During such 10-day period, the Selling Parties Representative shall
be permitted to review during normal business hours as he shall
reasonably request the books, records and working papers of Buyer
and Surviving Corporation relating to the Closing Statement. Any
Notice of Objection shall specify in reasonable detail the basis
for the objections set forth therein.
(2) If the Selling Parties
Representative provides the Notice of Objection to Buyer within
such 10-day period, Buyer and the Selling Parties Representative
shall, during the 30-day period following Buyer’s receipt of
the Notice of Objection, attempt in good faith to resolve the
shareholders’ objections.
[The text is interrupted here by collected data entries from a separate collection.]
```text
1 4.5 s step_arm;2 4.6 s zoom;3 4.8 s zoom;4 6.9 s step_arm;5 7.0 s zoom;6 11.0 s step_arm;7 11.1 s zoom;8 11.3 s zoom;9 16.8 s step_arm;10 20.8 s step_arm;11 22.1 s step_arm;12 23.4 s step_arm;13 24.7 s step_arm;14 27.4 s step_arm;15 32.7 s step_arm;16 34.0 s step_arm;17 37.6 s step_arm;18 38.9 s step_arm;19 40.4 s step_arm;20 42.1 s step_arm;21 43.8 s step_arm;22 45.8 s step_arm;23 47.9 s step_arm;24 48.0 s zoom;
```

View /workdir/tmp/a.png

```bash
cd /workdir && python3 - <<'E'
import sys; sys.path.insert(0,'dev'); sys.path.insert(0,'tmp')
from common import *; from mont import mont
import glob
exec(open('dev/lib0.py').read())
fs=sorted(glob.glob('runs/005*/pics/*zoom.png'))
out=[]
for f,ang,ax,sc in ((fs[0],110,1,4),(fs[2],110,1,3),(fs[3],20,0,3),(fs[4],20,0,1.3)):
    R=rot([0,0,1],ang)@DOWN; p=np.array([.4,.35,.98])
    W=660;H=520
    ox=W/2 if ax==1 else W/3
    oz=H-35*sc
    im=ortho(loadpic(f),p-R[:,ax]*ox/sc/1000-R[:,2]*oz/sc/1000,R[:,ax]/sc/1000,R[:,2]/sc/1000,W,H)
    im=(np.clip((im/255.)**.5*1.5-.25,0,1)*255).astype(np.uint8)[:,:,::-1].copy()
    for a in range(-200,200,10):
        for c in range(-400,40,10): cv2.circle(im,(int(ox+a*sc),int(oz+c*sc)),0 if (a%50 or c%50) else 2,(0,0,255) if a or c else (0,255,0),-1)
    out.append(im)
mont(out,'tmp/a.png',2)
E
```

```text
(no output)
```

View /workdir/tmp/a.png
During the 30-day period following
Buyer’s receipt of the Notice of Objection, Buyer and its
representatives shall be permitted to review during normal business
hours as they shall reasonably request the working papers of the
Selling Parties Representative relating to the Notice of Objection
and the basis therefore. If Buyer and the Selling Parties
Representative are unable to resolve all such objections within
such 30-day period, the matters remaining in dispute shall be
submitted to a third party mutually agreeable to the Buyer and
Seller (the “Independent Expert”) to resolve the
disputed matters. Buyer and the Selling Parties Representative
shall instruct the Independent Expert to render its reasoned
written decision as promptly as practicable but in no event later
than 60 days after its selection. The resolution of disputed items
by the Independent Expert shall be final and binding, and the
determination of the Independent Expert shall constitute an
arbitral award that is final, binding and non-appealable and upon
which a judgment may be entered by a court having jurisdiction
thereover. The fees and expenses of the Independent Expert shall be
borne 50% by Buyer and 50% by the shareholders with the
Shareholders’ portion being paid out of the Escrow
Fund.
2.07 Dissenting Shares
. Notwithstanding anything in this Merger Agreement to the
contrary, shares of Seller Common Stock which are issued and
outstanding immediately prior to the Effective Time and which are
Dissenting Shares shall not be converted into or be exchangeable
for the right to receive the Merger Consideration unless and until
the holder thereof shall fail to perfect his or her right to
dissent or shall have effectively withdrawn or lost such right
under the PaBCL, as the case may be. If such holder shall have
failed to perfect his right to dissent or shall have effectively
withdrawn or lost such right, each of his or her shares of Seller
Common Stock shall thereupon be deemed to have been converted into,
at the Effective Time, the right to receive the Merger
Consideration in accordance with the terms and conditions of this
Article II. Shares of Seller Common Stock with respect to
which a holder has made a proper demand in accordance with
Section 1574 of the PaBCL shall not be converted into any
portion of the Merger Consideration provided for in
Section 2.02 of this Merger Agreement, but rather shall be
converted into a right to receive the fair cash value of such
shares under Section 1577 of the PaBCL.
2.08 Articles of
Incorporation; Bylaws . At the Effective Time, the articles of
incorporation and bylaws of Merger Sub as in effect immediately
prior to the Effective Time shall be the articles of incorporation
and bylaws of the Surviving Corporation, except that Article I of
the articles of incorporation will be amended to read “The
name of the corporation is GA Industries, Inc.”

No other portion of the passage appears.